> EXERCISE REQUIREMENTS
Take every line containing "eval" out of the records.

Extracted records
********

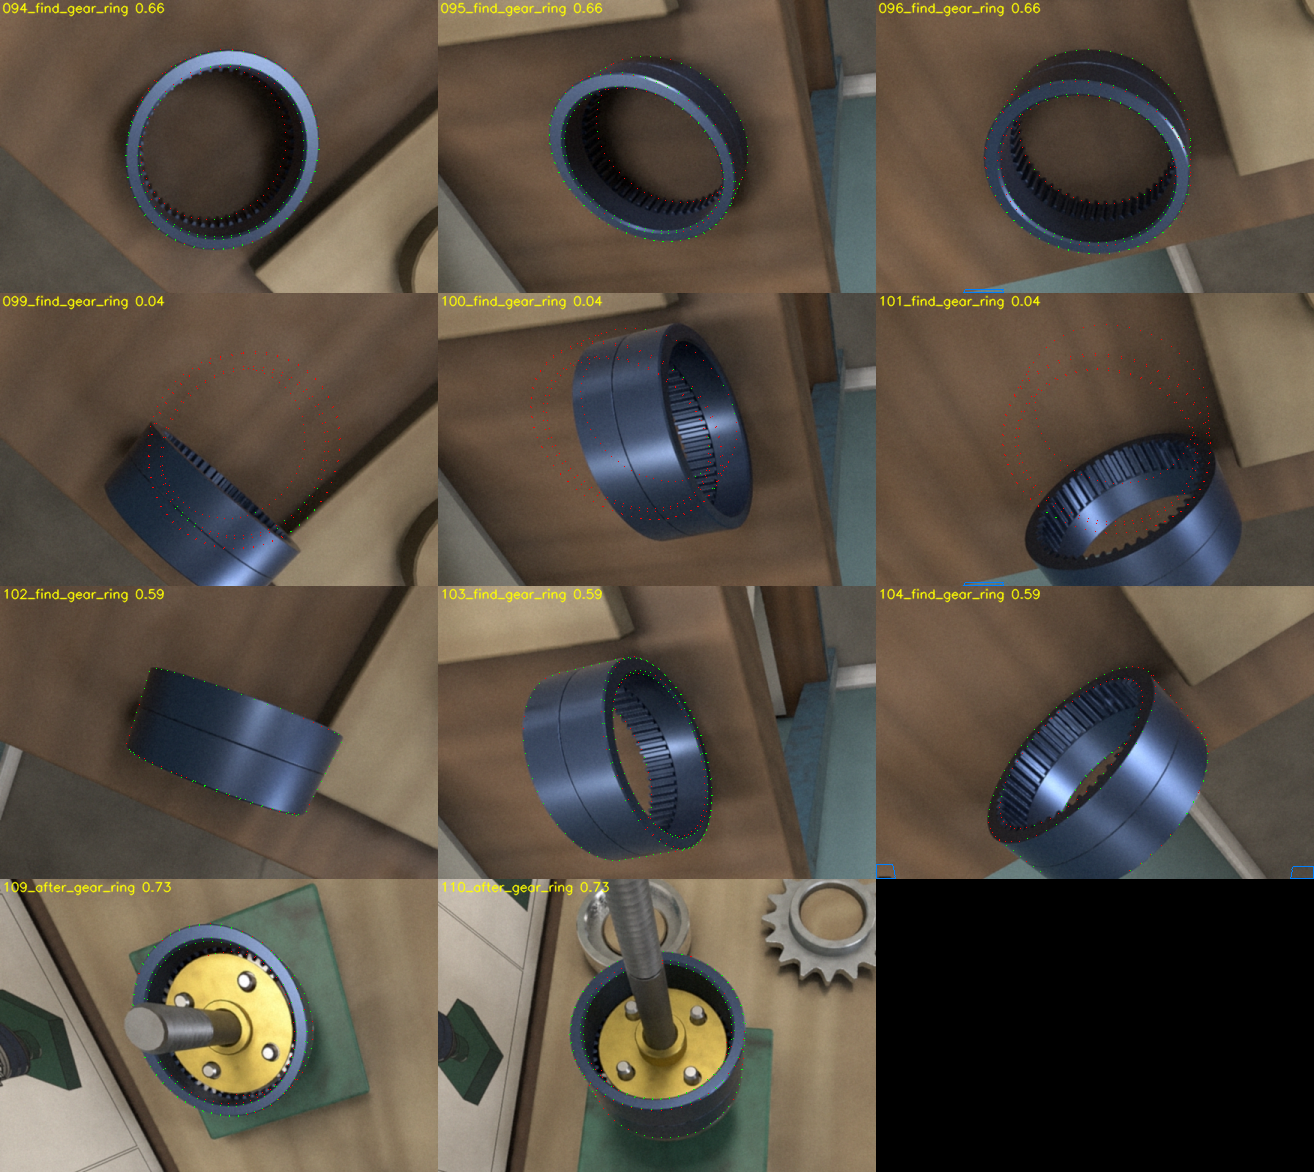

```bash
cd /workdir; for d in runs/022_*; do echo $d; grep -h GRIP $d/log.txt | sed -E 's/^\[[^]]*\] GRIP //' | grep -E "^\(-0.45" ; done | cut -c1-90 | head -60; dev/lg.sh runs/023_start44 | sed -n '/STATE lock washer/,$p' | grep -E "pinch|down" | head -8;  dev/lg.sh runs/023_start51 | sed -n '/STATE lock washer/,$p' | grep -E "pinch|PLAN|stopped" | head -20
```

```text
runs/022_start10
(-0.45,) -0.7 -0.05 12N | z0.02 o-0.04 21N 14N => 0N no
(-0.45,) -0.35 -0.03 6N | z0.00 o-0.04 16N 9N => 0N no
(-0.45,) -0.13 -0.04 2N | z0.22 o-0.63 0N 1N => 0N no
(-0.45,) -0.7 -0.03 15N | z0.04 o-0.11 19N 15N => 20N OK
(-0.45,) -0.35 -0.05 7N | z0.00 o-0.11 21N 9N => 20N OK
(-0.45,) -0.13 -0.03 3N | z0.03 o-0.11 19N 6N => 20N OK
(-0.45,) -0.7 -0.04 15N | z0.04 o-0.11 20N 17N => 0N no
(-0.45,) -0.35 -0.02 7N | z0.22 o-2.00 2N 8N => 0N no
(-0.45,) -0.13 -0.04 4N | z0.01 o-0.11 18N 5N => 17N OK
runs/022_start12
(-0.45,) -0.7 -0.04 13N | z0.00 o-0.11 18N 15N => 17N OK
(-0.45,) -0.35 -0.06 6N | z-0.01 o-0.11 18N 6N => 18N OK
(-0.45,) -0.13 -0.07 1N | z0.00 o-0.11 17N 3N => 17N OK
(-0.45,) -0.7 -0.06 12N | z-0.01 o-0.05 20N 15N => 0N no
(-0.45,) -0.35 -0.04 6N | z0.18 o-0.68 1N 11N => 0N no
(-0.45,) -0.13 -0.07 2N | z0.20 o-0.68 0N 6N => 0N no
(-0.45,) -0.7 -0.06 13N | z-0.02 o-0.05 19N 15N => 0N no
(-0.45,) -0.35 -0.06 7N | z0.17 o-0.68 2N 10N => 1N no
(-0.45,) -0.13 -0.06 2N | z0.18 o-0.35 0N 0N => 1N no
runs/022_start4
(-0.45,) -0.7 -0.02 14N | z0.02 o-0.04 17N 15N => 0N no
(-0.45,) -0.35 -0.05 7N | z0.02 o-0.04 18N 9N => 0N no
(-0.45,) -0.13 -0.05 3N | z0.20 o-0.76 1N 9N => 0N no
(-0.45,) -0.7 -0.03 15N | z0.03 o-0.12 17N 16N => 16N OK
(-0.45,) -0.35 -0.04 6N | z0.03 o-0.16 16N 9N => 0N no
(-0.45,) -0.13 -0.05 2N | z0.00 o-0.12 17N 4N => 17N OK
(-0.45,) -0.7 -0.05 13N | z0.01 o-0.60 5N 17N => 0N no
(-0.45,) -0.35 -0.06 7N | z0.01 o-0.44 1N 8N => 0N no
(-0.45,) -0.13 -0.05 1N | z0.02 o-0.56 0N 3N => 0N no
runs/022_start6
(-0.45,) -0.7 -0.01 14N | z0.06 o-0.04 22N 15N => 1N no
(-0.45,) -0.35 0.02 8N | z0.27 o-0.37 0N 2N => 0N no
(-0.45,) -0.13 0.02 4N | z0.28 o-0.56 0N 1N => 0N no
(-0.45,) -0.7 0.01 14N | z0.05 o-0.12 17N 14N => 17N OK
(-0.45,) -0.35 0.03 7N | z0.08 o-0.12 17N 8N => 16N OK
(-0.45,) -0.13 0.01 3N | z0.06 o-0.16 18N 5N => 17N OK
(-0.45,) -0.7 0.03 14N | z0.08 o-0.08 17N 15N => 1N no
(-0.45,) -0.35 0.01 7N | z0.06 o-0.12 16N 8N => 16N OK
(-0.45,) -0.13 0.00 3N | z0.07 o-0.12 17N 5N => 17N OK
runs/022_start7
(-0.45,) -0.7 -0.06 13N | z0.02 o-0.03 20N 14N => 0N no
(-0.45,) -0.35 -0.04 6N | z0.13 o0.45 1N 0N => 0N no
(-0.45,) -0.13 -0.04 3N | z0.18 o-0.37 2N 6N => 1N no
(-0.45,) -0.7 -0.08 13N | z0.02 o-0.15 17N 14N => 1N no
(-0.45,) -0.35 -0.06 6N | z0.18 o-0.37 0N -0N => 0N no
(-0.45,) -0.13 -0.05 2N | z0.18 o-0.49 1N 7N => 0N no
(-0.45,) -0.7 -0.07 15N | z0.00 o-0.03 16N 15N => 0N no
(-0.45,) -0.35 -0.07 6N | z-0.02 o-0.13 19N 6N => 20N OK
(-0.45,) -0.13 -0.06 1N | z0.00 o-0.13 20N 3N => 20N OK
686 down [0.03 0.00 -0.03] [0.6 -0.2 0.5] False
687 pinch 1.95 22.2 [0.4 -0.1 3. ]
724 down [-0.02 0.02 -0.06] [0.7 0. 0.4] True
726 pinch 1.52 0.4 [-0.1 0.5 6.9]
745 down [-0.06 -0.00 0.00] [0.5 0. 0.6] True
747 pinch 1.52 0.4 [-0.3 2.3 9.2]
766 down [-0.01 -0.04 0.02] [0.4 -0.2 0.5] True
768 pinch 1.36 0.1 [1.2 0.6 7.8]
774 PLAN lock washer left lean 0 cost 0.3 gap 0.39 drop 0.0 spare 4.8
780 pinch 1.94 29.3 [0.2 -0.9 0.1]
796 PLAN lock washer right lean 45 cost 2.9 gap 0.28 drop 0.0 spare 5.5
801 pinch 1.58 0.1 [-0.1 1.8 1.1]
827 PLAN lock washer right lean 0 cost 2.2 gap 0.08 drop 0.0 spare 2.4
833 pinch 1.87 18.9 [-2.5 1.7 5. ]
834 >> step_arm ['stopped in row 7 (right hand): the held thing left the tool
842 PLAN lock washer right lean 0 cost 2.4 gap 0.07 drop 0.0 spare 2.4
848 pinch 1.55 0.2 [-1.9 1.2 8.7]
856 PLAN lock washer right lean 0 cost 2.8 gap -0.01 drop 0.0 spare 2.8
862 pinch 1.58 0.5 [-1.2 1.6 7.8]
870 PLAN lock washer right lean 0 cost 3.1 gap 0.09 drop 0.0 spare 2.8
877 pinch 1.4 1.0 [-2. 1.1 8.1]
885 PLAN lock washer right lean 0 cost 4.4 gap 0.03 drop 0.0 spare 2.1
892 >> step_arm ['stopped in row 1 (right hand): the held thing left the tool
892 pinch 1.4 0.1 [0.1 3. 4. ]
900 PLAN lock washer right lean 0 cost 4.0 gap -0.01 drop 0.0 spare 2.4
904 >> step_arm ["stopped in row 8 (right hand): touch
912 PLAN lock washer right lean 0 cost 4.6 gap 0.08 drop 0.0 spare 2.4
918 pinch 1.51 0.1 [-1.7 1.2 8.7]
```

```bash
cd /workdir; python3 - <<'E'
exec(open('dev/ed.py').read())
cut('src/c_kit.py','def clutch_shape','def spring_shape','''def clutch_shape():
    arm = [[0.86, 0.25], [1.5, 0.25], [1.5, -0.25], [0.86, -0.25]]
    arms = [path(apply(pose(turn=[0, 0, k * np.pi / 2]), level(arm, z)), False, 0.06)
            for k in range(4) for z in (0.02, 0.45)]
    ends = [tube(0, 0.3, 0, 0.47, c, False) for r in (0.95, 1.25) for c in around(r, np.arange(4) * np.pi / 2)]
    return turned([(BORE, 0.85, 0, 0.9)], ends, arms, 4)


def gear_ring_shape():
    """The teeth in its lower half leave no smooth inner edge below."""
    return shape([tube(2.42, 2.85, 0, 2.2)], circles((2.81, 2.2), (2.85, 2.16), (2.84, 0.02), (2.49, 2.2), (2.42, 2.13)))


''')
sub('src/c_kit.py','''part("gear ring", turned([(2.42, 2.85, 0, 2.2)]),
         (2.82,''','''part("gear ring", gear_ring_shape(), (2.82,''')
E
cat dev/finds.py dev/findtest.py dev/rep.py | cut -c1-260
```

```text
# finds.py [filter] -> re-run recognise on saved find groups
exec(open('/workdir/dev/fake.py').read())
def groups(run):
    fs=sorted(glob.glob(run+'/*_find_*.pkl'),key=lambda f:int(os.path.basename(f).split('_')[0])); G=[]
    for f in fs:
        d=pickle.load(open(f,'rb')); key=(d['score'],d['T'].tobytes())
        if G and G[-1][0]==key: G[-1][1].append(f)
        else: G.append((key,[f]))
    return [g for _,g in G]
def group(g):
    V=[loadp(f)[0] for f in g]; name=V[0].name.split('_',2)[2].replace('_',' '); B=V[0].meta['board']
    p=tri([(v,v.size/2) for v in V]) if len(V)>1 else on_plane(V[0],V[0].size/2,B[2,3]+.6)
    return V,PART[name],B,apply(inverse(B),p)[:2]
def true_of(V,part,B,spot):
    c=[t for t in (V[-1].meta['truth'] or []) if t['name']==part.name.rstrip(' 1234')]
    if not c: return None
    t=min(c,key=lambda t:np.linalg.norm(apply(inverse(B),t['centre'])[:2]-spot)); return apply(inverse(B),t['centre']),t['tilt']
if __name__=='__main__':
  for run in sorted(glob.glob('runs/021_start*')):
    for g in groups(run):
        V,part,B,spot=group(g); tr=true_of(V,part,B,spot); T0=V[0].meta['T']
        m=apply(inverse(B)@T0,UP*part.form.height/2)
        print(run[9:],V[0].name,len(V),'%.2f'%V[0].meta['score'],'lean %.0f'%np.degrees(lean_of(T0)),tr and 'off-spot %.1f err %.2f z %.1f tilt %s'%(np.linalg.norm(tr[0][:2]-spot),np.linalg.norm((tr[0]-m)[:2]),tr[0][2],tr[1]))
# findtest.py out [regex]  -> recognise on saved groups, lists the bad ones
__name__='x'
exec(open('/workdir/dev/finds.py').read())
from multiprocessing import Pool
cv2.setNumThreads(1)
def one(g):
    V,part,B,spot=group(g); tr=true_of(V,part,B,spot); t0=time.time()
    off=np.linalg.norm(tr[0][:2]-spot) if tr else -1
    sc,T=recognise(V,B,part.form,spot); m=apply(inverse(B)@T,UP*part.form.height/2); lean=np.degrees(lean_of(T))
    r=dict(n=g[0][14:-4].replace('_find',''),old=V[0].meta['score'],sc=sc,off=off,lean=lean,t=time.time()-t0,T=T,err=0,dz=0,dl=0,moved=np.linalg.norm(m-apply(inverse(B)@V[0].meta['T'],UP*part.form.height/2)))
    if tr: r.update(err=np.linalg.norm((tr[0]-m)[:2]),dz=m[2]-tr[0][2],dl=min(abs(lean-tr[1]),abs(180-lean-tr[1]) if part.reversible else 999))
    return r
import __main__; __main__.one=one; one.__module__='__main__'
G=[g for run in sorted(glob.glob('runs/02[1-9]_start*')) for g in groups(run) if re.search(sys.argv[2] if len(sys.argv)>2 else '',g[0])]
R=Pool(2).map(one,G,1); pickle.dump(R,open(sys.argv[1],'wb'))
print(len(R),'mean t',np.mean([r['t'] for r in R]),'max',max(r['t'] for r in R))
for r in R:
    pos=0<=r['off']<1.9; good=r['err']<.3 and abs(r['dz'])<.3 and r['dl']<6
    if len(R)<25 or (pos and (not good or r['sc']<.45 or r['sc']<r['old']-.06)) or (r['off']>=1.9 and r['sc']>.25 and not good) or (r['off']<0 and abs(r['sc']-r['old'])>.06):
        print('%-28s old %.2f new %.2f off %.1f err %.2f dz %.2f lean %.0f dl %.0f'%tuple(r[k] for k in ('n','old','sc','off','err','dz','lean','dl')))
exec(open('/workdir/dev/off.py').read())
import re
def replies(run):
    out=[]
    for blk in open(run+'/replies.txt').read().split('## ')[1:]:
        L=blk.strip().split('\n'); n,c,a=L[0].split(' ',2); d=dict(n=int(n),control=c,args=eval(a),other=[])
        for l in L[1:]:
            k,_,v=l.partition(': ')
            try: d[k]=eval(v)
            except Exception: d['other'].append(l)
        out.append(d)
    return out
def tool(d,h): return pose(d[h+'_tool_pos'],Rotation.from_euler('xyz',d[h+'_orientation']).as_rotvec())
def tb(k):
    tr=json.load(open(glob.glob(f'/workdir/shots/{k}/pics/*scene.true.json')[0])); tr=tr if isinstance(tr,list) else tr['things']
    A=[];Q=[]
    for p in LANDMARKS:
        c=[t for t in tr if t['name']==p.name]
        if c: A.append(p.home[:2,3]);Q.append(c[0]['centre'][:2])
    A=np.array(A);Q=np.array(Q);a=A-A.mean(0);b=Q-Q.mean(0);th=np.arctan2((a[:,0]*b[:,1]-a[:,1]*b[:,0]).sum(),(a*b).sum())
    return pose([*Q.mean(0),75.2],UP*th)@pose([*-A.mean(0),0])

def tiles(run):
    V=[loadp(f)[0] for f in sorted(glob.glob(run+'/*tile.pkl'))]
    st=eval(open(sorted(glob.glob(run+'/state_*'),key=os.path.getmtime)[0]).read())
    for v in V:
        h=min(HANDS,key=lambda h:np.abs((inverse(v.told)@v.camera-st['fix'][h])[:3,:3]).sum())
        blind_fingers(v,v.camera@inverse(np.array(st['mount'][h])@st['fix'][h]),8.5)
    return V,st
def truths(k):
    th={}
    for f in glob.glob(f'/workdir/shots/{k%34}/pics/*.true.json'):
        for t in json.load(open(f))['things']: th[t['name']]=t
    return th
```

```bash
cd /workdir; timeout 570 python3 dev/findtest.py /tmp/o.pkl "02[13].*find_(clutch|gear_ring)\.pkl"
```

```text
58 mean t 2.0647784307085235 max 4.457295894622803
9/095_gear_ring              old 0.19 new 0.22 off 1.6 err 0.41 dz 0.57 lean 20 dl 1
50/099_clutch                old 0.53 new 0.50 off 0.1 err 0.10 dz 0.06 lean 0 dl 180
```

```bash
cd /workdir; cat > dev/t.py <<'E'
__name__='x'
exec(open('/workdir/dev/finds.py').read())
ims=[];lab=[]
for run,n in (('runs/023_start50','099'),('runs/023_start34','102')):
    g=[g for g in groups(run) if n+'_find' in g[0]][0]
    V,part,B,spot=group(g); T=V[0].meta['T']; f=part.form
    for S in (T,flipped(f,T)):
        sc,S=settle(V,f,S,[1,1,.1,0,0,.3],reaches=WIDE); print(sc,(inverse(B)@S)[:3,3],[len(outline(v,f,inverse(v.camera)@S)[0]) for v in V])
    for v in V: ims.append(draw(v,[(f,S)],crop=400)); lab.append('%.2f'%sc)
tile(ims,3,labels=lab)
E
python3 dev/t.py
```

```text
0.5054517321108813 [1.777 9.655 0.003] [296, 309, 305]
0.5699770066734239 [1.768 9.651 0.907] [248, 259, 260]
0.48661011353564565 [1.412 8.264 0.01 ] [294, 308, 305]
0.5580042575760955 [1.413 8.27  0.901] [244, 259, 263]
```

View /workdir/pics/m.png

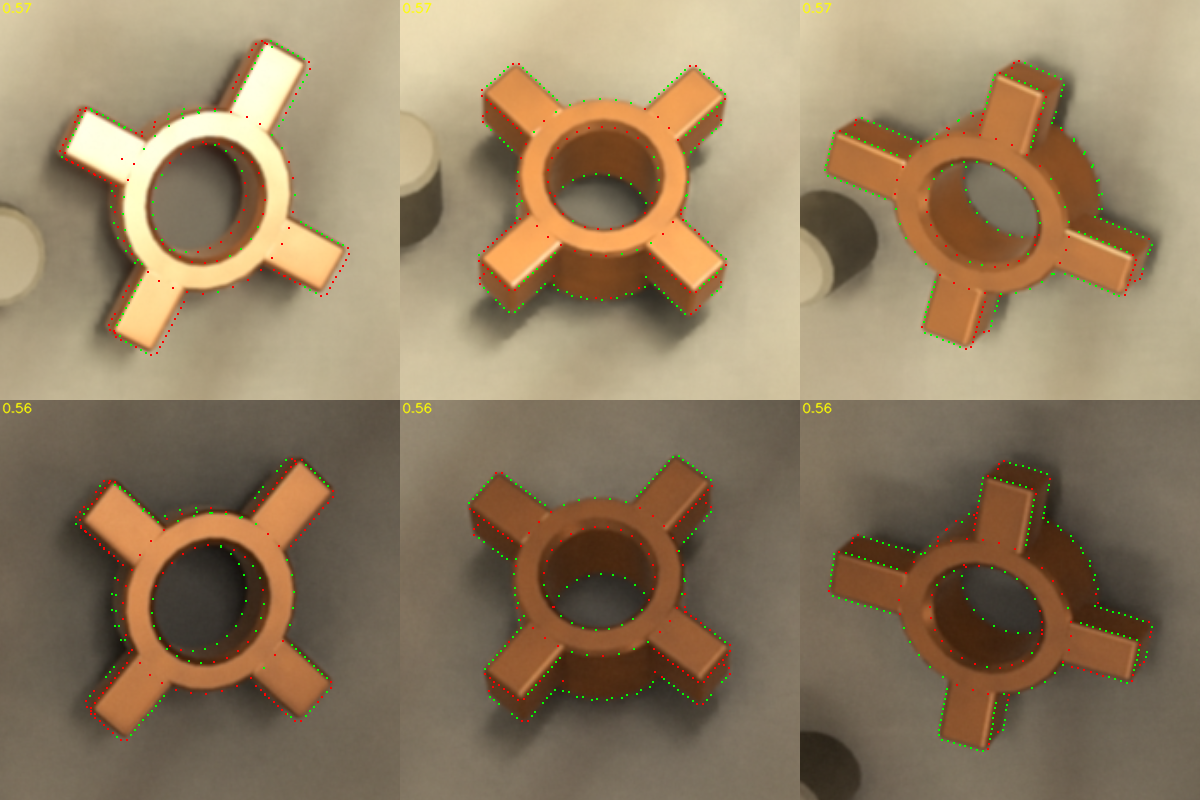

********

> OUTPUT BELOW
        L=blk.strip().split('\n'); n,c,a=L[0].split(' ',2); d=dict(n=int(n),control=c,args=eval(a),other=[])
            try: d[k]=eval(v)
    st=eval(open(sorted(glob.glob(run+'/state_*'),key=os.path.getmtime)[0]).read())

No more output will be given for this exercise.